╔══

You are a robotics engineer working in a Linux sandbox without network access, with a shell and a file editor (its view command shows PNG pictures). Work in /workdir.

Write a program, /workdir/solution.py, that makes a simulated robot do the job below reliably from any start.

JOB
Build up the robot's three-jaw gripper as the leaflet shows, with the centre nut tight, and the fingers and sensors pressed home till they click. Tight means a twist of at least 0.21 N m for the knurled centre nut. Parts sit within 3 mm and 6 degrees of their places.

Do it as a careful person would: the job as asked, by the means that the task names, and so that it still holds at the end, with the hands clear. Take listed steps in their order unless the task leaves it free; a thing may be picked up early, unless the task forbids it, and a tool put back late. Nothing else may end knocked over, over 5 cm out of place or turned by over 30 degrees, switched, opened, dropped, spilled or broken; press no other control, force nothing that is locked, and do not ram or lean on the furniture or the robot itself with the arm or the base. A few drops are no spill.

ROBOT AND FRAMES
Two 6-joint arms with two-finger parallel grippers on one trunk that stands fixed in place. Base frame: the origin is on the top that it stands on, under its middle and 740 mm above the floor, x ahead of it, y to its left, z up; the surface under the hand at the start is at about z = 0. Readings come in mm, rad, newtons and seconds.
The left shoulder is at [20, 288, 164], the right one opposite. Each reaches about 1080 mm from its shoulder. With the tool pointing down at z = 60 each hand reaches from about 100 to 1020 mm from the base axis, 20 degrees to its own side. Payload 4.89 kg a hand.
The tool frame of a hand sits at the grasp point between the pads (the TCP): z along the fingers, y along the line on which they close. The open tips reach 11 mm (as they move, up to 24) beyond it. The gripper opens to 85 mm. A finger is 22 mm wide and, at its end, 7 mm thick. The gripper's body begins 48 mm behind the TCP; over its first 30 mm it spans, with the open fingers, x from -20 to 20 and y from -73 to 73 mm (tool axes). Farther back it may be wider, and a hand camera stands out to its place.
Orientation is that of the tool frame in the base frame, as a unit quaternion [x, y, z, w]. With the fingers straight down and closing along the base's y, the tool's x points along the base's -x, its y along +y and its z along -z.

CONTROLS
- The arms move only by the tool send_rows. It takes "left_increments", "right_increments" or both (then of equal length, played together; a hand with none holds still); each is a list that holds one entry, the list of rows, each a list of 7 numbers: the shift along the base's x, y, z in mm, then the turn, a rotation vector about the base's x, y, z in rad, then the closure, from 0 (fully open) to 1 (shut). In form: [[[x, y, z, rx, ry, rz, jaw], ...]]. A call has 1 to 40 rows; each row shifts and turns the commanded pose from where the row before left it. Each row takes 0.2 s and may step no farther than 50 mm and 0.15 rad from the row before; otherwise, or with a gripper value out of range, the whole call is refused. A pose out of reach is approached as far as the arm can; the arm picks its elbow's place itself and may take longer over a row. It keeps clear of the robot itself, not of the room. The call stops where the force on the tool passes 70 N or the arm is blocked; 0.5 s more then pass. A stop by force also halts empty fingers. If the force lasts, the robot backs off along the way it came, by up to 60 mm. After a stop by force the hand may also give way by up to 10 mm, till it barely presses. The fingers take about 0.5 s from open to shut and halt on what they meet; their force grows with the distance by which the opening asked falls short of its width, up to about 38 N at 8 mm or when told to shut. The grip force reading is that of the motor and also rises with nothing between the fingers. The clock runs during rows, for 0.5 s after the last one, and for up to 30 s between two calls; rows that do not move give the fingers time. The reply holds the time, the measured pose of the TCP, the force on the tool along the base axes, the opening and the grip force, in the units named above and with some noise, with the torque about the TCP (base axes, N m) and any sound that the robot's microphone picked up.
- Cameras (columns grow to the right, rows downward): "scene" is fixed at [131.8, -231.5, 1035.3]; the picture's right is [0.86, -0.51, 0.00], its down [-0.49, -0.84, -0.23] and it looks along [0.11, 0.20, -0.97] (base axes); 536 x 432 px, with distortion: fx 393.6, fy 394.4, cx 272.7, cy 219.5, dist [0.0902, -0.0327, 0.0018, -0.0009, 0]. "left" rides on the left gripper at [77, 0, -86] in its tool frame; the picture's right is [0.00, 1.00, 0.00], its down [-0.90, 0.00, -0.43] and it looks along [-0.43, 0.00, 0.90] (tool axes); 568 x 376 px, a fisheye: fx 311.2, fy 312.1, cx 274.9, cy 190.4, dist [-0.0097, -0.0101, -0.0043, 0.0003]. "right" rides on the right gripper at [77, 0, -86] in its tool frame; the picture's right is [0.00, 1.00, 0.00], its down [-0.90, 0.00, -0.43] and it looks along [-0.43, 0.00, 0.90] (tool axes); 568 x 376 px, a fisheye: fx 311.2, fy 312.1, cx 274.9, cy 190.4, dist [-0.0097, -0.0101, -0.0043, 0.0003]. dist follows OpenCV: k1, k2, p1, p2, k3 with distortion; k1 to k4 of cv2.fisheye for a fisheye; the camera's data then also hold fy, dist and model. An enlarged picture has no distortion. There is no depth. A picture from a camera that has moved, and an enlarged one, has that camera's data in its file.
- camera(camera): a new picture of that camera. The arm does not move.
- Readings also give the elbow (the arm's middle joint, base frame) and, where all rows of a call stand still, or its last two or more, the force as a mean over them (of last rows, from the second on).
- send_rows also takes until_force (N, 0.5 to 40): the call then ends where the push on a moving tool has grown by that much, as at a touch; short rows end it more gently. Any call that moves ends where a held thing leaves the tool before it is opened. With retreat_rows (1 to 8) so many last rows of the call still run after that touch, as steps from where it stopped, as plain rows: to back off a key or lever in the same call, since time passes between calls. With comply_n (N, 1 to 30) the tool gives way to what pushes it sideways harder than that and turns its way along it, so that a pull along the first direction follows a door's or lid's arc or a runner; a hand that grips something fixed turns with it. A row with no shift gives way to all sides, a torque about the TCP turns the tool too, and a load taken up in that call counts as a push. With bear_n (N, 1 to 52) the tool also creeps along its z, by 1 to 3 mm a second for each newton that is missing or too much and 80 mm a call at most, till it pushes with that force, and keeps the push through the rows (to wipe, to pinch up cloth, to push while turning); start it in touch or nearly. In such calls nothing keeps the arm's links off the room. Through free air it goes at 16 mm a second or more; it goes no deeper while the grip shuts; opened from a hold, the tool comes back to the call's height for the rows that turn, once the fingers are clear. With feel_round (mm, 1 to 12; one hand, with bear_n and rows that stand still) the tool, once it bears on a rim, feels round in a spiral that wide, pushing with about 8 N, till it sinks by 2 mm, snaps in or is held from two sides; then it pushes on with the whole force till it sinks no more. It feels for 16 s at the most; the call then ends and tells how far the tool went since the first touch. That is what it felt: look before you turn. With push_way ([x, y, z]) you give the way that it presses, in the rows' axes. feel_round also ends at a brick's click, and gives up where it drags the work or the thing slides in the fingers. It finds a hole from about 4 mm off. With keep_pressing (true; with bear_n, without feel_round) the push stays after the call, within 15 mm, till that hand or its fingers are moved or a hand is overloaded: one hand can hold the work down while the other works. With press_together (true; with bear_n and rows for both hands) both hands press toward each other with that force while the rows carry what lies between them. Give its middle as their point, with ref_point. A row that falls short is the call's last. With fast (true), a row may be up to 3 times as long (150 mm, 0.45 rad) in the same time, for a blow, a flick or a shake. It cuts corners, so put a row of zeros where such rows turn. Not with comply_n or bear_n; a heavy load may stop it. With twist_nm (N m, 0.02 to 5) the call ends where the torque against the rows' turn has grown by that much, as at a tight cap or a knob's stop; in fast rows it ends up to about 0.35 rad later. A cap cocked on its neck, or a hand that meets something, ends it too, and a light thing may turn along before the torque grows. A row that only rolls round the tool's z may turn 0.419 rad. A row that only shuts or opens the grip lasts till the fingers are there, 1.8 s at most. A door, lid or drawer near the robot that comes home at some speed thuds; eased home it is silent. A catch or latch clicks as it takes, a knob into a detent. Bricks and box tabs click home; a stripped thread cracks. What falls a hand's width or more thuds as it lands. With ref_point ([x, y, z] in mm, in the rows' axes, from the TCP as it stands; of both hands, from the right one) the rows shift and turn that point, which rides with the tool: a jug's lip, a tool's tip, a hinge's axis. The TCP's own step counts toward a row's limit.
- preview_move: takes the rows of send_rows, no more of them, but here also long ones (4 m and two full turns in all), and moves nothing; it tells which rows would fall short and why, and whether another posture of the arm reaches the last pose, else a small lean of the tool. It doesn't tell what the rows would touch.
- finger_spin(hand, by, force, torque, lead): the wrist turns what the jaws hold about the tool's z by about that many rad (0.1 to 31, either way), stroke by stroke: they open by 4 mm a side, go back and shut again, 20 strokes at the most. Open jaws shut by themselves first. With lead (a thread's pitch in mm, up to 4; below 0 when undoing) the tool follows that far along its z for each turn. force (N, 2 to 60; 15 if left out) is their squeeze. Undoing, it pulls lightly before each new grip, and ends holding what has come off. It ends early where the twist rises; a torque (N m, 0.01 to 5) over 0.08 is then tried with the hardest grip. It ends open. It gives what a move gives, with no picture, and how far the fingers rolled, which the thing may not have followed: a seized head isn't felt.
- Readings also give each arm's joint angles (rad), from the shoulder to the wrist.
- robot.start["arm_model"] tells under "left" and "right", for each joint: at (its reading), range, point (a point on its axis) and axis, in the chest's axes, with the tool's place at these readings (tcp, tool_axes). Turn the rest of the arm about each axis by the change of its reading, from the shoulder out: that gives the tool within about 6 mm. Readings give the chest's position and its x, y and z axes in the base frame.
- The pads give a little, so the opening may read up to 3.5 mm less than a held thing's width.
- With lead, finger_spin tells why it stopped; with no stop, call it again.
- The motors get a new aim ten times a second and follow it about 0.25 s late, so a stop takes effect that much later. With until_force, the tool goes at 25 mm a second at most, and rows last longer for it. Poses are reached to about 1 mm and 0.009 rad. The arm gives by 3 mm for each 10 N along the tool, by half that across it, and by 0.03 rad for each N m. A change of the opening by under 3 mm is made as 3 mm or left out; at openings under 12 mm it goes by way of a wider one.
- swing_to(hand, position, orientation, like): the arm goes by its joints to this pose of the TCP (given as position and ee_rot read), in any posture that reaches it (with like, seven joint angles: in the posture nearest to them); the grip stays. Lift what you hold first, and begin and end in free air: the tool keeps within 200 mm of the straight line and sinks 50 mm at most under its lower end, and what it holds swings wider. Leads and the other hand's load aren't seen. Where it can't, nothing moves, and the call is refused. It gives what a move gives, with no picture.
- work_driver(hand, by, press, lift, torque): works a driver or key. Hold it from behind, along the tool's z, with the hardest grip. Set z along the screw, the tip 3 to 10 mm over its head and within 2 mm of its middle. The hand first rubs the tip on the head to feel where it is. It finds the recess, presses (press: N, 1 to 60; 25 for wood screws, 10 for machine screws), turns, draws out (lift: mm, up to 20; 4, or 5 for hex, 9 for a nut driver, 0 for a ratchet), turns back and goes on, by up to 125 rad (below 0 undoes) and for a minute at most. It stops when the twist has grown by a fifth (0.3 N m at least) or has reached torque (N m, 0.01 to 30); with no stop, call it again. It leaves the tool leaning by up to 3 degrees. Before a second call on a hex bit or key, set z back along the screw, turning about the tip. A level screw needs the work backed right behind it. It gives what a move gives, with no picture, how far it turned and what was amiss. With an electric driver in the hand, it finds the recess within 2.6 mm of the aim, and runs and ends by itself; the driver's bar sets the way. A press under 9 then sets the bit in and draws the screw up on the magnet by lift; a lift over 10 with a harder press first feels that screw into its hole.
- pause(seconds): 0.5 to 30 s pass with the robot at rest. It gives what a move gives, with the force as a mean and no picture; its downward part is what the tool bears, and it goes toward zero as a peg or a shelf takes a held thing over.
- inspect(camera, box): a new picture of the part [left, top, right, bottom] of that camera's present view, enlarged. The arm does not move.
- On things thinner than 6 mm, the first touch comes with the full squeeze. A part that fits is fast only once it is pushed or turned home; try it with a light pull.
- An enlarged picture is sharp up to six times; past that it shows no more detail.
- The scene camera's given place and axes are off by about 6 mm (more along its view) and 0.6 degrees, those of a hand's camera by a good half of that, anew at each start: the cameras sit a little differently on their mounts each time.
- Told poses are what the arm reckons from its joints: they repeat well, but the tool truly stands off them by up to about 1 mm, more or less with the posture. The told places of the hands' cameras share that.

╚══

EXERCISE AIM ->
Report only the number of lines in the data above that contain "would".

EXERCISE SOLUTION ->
2